While the commission has stressed that the carrying out of inspections does not mean the companies are guilty of anticompetitive behaviour, the fact that these three have been raided again suggests that the authorities have strong evidence to back up their case.

And the fact that the commission has cited both Articles 81 and 82 suggests that it is targeting both agreements between originator and generics firms to delay generic entry, and unilateral tactics by originators to keep generics off the market. These practices and others were among those detailed in the final report on the sector inquiry, which was released in July this year.

Exactly what activities might be the cause for these latest raids remains to be seen, as neither the commission nor the companies are giving anything away. The commission would say only that there was no set deadline for completing inquiries into anticompetitive conduct and that the duration of such inquiries would depend on the complexity of the case, the degree to which the companies co-operated with the commission and whether they exercised their rights of defence.

Parallel trade case

Meanwhile, the commission is still embroiled in another case involving alleged infringements of EU competition law, this one concerning GlaxoSmithKline's efforts to stem parallel trade from Spain via a dual pricing system.

The commission had decided in 2001 that the scheme constituted an agreement that restricted competition, and that GSK had not proved that it was justified in the circumstances.

In 2006 the Court of First Instance agreed that the prohibition on agreements restricting competition had been infringed but annulled the commission's decision, saying it had not fully examined GSK's request for an exemption from the competition rules.

The European Court of Justice yesterday substantially confirmed this assessment and said the commission must reconsider whether the GSK scheme might be exempted from the rules.

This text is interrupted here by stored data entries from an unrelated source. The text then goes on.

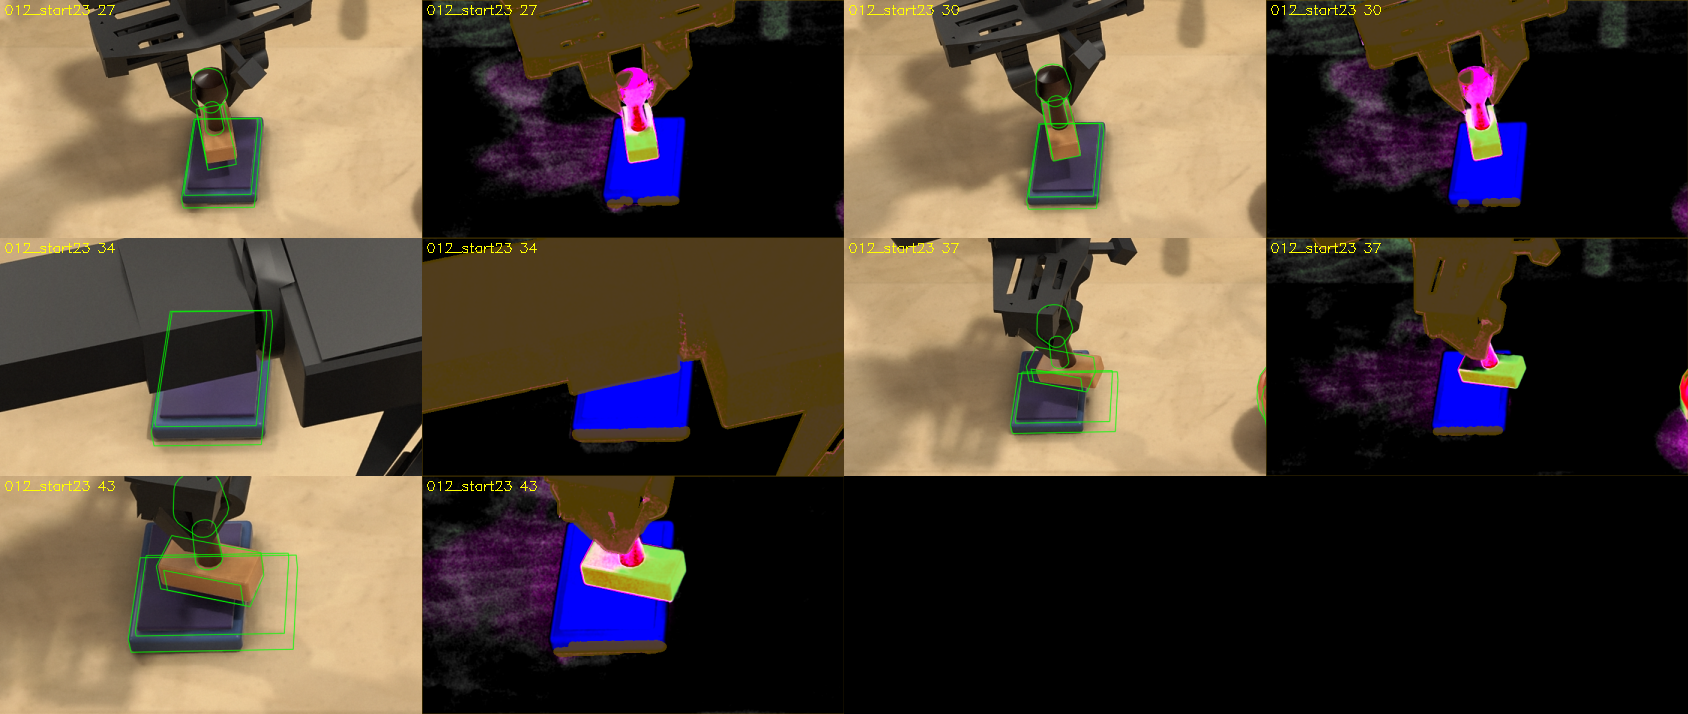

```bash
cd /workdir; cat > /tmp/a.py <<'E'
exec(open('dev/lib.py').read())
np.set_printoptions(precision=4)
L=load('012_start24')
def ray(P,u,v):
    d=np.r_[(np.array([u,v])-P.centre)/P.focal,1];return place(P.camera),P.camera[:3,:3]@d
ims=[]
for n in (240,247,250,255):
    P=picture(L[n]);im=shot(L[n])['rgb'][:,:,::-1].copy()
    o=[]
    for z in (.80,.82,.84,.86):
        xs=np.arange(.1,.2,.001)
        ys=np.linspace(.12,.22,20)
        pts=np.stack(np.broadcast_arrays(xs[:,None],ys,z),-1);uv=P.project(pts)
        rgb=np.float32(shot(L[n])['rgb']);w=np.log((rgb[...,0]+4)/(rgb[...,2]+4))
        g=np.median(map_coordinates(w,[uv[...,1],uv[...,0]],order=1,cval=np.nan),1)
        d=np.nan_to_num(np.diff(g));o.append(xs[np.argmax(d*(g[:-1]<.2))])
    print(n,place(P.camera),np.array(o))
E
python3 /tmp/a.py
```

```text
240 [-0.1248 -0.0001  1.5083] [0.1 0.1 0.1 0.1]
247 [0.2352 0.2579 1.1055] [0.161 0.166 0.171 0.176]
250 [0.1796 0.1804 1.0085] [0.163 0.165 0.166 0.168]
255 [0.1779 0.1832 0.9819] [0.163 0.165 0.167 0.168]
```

Views differ as to the wider implications of this ruling. Lawyers at Morgan Lewis say it means that contractual provisions that are intended to limit parallel trade are presumptively illegal and that companies will face "an uphill struggle" in rebutting that presumption. Others say it gives companies some reassurance that limits on parallel trade can be justified in certain circumstances.

On the other hand, after years of defending parallel trade and a succession of lengthy court rulings broadly in favour of brand companies, the commission appears to be losing interest in this area and is looking elsewhere for richer pickings. Given these latest raids by the commission, and its warning that more may be on the way, it is companies involved in the generics area that should be on the alert for that early morning knock on the door.